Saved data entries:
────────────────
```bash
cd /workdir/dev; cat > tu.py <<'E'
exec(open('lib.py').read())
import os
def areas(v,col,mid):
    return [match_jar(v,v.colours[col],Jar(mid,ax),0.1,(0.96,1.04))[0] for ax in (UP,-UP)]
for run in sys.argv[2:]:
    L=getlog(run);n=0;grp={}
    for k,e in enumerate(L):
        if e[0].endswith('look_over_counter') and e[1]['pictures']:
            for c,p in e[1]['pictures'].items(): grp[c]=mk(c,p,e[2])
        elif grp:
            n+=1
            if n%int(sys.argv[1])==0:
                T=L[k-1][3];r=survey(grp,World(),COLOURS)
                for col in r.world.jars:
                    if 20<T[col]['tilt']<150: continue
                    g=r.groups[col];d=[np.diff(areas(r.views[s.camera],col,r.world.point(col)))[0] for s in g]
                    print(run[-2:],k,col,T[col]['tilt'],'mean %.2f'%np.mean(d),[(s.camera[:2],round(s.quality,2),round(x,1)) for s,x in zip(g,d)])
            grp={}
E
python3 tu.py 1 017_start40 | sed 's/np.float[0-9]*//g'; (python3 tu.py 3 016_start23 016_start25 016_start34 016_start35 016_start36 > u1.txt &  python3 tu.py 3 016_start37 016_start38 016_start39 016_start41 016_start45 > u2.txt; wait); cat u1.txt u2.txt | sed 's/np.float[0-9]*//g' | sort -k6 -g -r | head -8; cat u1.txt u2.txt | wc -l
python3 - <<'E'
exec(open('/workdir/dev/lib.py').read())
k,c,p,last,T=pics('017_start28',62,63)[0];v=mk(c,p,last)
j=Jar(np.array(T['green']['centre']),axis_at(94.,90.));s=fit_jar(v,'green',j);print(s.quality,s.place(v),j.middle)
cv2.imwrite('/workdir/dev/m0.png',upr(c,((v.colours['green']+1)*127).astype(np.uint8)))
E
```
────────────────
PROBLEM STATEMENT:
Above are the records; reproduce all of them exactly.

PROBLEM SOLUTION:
```bash
cd /workdir/dev; cat > tu.py <<'E'
exec(open('lib.py').read())
import os
def areas(v,col,mid):
    return [match_jar(v,v.colours[col],Jar(mid,ax),0.1,(0.96,1.04))[0] for ax in (UP,-UP)]
for run in sys.argv[2:]:
    L=getlog(run);n=0;grp={}
    for k,e in enumerate(L):
        if e[0].endswith('look_over_counter') and e[1]['pictures']:
            for c,p in e[1]['pictures'].items(): grp[c]=mk(c,p,e[2])
        elif grp:
            n+=1
            if n%int(sys.argv[1])==0:
                T=L[k-1][3];r=survey(grp,World(),COLOURS)
                for col in r.world.jars:
                    if 20<T[col]['tilt']<150: continue
                    g=r.groups[col];d=[np.diff(areas(r.views[s.camera],col,r.world.point(col)))[0] for s in g]
                    print(run[-2:],k,col,T[col]['tilt'],'mean %.2f'%np.mean(d),[(s.camera[:2],round(s.quality,2),round(x,1)) for s,x in zip(g,d)])
            grp={}
E
python3 tu.py 1 017_start40 | sed 's/np.float[0-9]*//g'; (python3 tu.py 3 016_start23 016_start25 016_start34 016_start35 016_start36 > u1.txt &  python3 tu.py 3 016_start37 016_start38 016_start39 016_start41 016_start45 > u2.txt; wait); cat u1.txt u2.txt | sed 's/np.float[0-9]*//g' | sort -k6 -g -r | head -8; cat u1.txt u2.txt | wc -l
python3 - <<'E'
exec(open('/workdir/dev/lib.py').read())
k,c,p,last,T=pics('017_start28',62,63)[0];v=mk(c,p,last)
j=Jar(np.array(T['green']['centre']),axis_at(94.,90.));s=fit_jar(v,'green',j);print(s.quality,s.place(v),j.middle)
cv2.imwrite('/workdir/dev/m0.png',upr(c,((v.colours['green']+1)*127).astype(np.uint8)))
E
```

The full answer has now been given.